Why do we have an alkyl shift rather than epoxidation in a pinacol reaction? I don't understand why the hydroxyl group doesn't attack the positive charge.
Answer
Excellent question.
When the first Pinacol rearrangements were being studied, there was a suggestion that the product of the reaction was indeed the epoxide (migrations/shifts weren't well known reactions at this point in time, and methods of characterisaton were limited). The reaction that was being attempted is shown below (source: Wikipedia), however at this point there was even dispute over the structure of acetone, further adding to the complications.
One of the first reports of a Pinacol rearrangement
Today, we of course know that Pinacol and semi-Pinacol rearrangements occur when vicinal diols are treated with protic acid (or Lewis acids) to give the carbonyl product as a result of a [1,2]- alkyl shift.
Source: Strategic Applications Of Named Reactions. Wiley.
Looking at the mechanism (below), we first have a rate-determining loss of water via protonation-elimination. This generates the all important cationic intermediate.

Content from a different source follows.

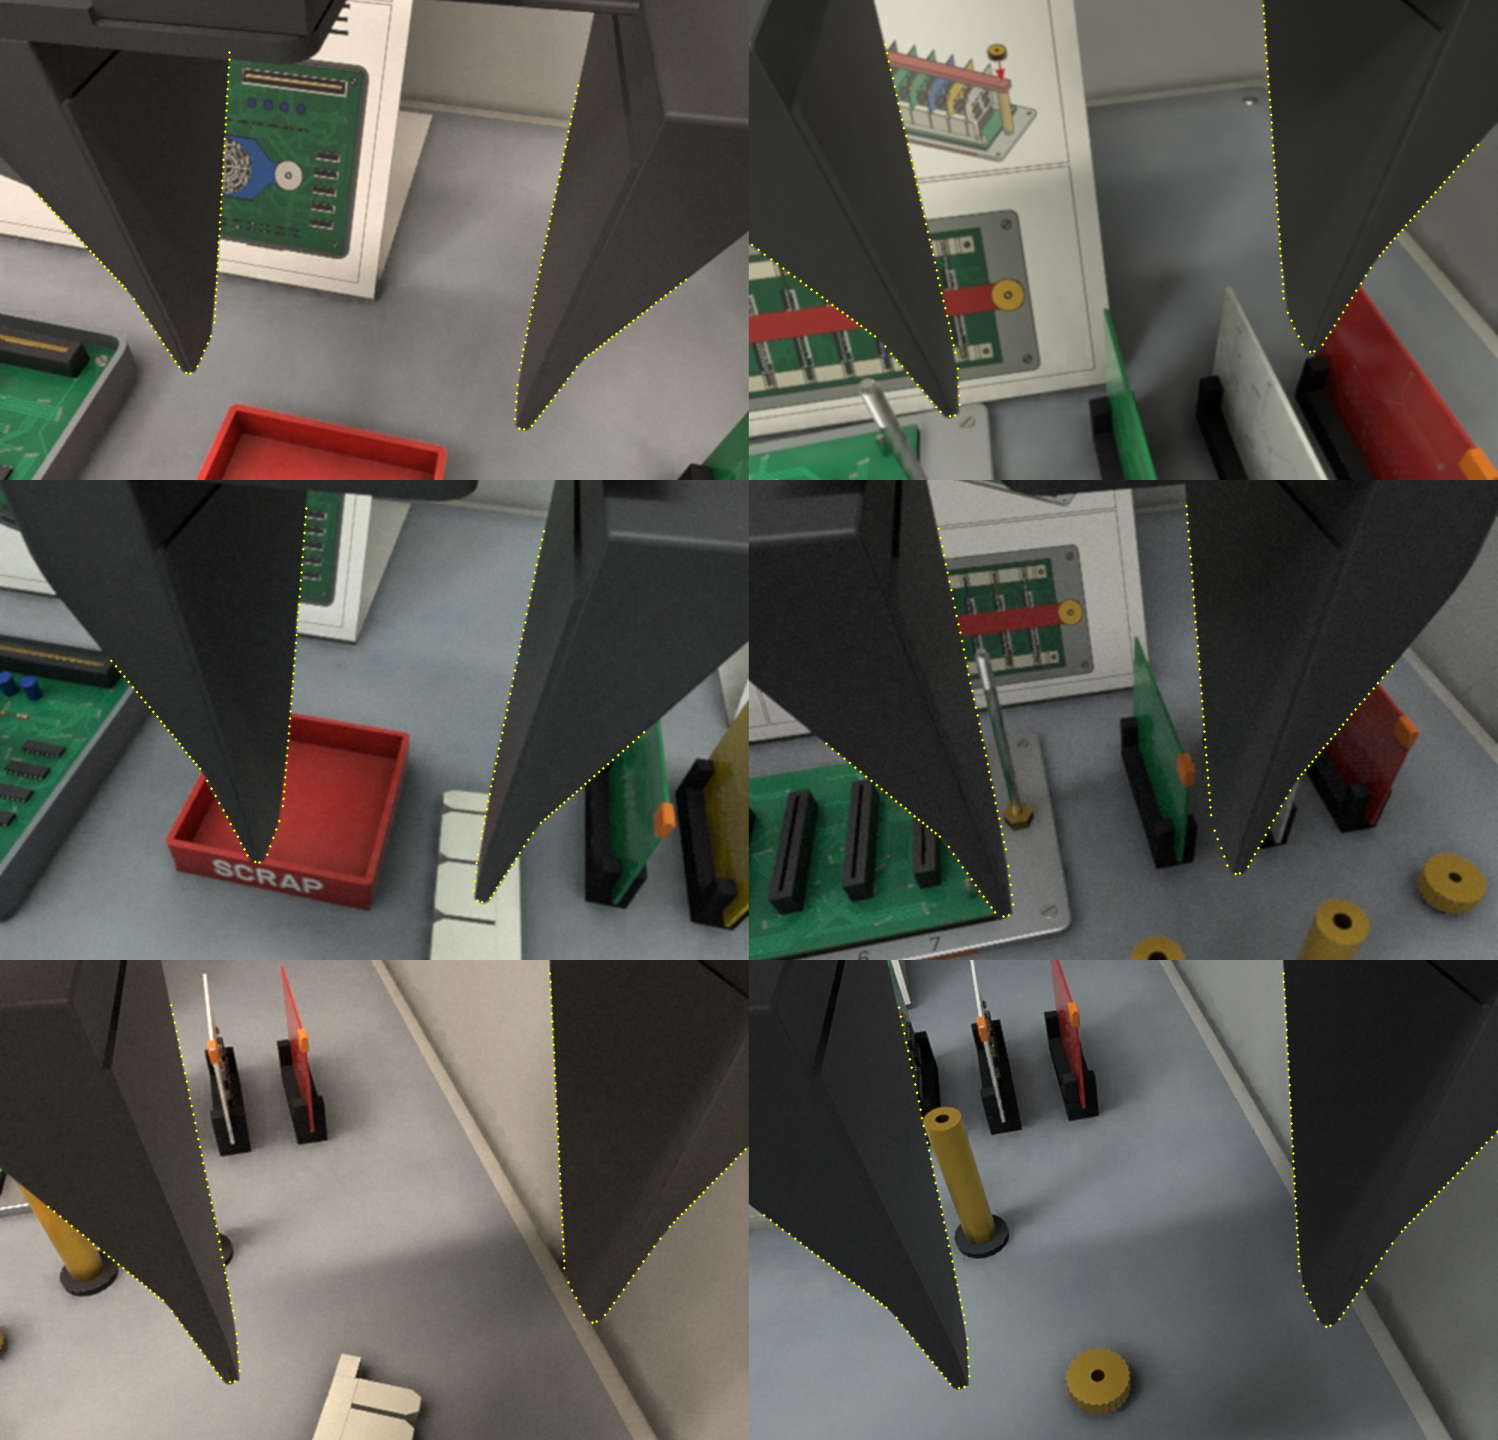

The simple answer to your question is that rearrangement occurs faster than epoxidation (which is never observed to any significant extent), this is intuitive if we consider that:
Under the acidic conditions, the alcohol required to form the epoxide is fully protonated, and hence not a very good nucleophile (in agreement with R-OH generally being a poor nucleophile except in basic conditions where we get the anionic alkoxide RO(-)
The migration generates a more stabilised carbocation by the influence of the oxygen LP donating into the carbocation to form the resulting ketone.
Source: Strategic Applications Of Named Reactions. Wiley.
As an aside, if you'd kept reading through Clayden by another page or so, you would have discovered that epoxides also undergo Pinacol-type rearrangements, so realistically even if the epoxide did form, it would simply re-open under the acidic/Lewis-acidic conditions before undergoing a rearrangement reaction.